25 minutes ago, Jontee said:

its a dirge 

Try to separate the club from the song. I know it’s hard to do. Or just sing it in your head as I’m a Yankee Doodle Dandy. It’s catchy af. 

 
4 hours ago, WalkingCivilWar said:

 And my vote for the least catchy is Carlton’s. It sounds exactly like what it is: a love song. 

The chorus of the song is. 

The entirety of the song  is what is referred to as a British coon song* (a song which stereotyped Africans), drops the n-word in its first verse and was often performed by a singer in blackface. Hence why there was a campaign to have the club song changed at Carlton last year.

https://lyricsplayground.com/alpha/songs/l/lilyoflagunathe.html

* This is the actual terminology used for this type of British music hall song.
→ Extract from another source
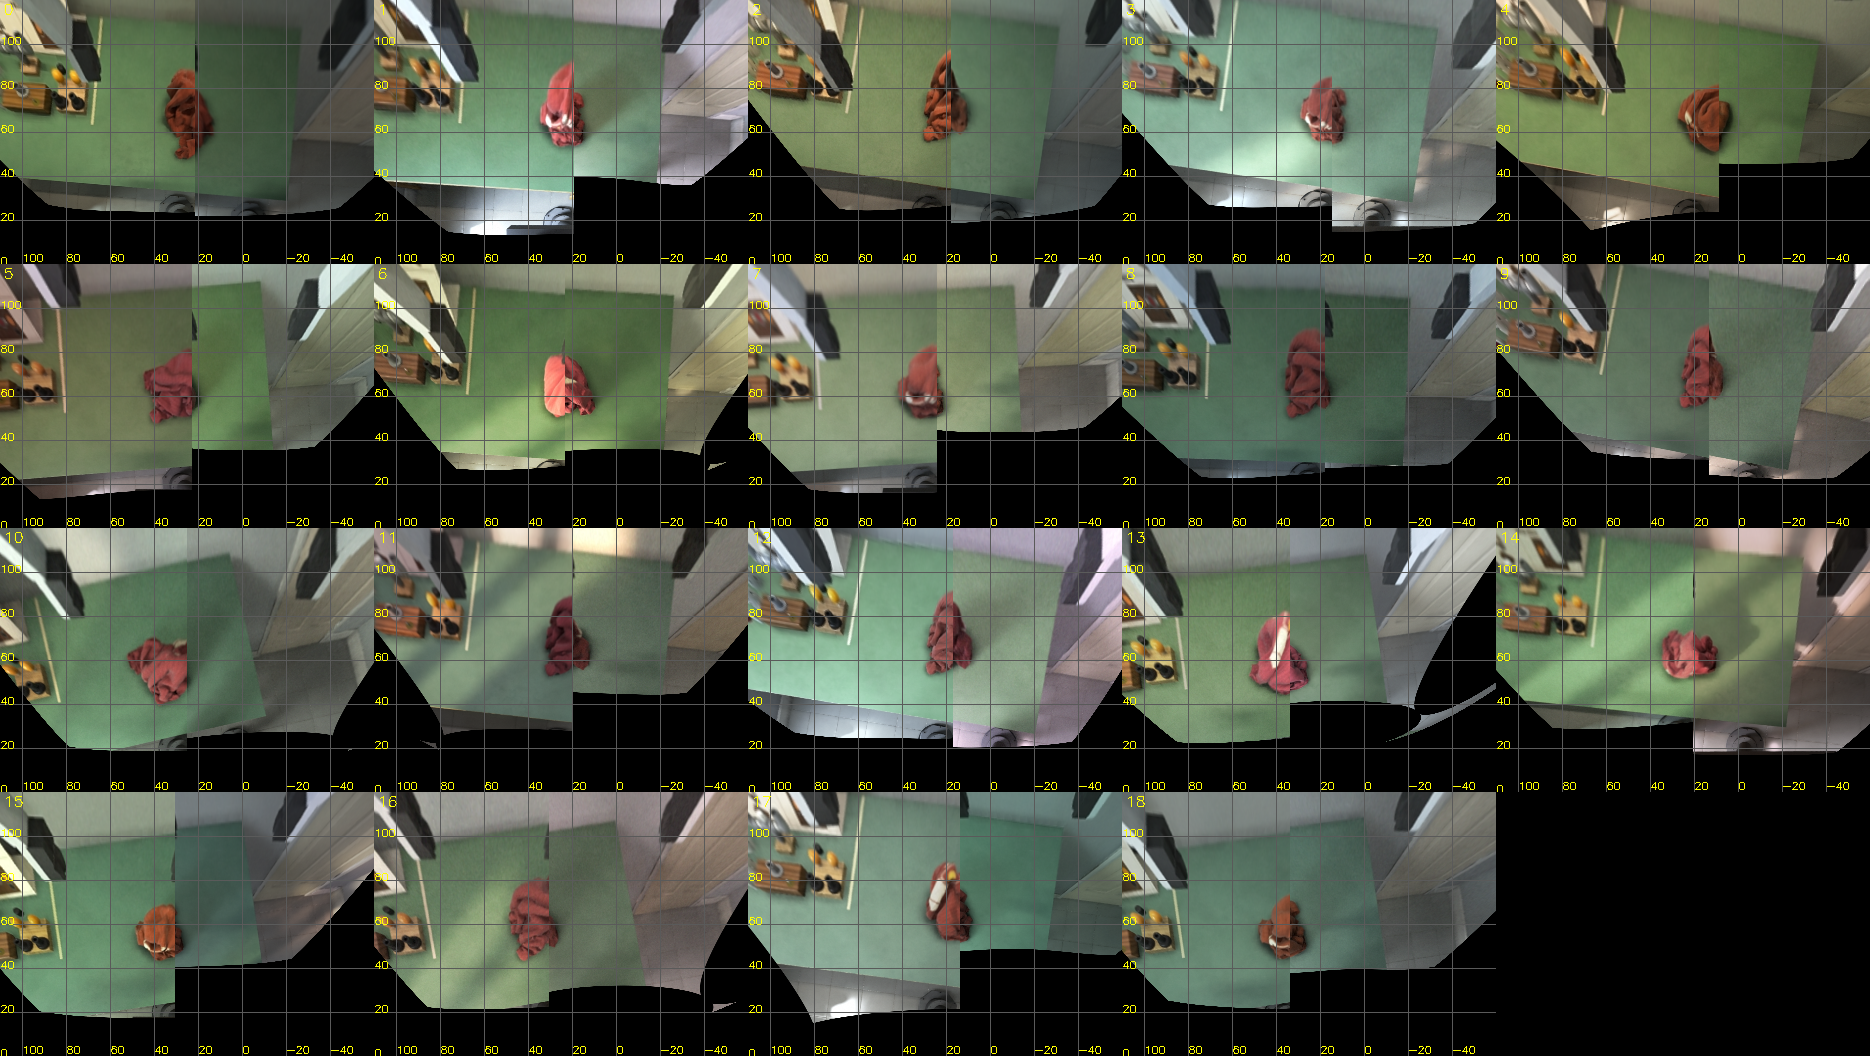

Unfortunately, a slur is baked into how it is referred to.

1 minute ago, Colin B. Flaubert said:

This is the actual terminology used for this type of British music hall song.

Well, it is rather cheesy.

 
7 minutes ago, Demonstone said:

Well, it is rather cheesy.

There was a reason why Blackadder hated music hall. 😉

More wanting to protect myself from an upbraiding or sanctioning if anything @Demonstone 

Edited by Colin B. Flaubert
'or' not 'of'

1 hour ago, Colin B. Flaubert said:

The chorus of the song is. 

The entirety of the song  is what is referred to as a British coon song* (a song which stereotyped Africans), drops the n-word in its first verse and was often performed by a singer in blackface. Hence why there was a campaign to have the club song changed at Carlton last year.

https://lyricsplayground.com/alpha/songs/l/lilyoflagunathe.html

* This is the actual terminology used for this type of British music hall song. Unfortunately, a slur is baked into how it is referred to.

I thought it was a song called Lily of Laguna. A sad, soppy old love song. I didn’t know it’s dark history. 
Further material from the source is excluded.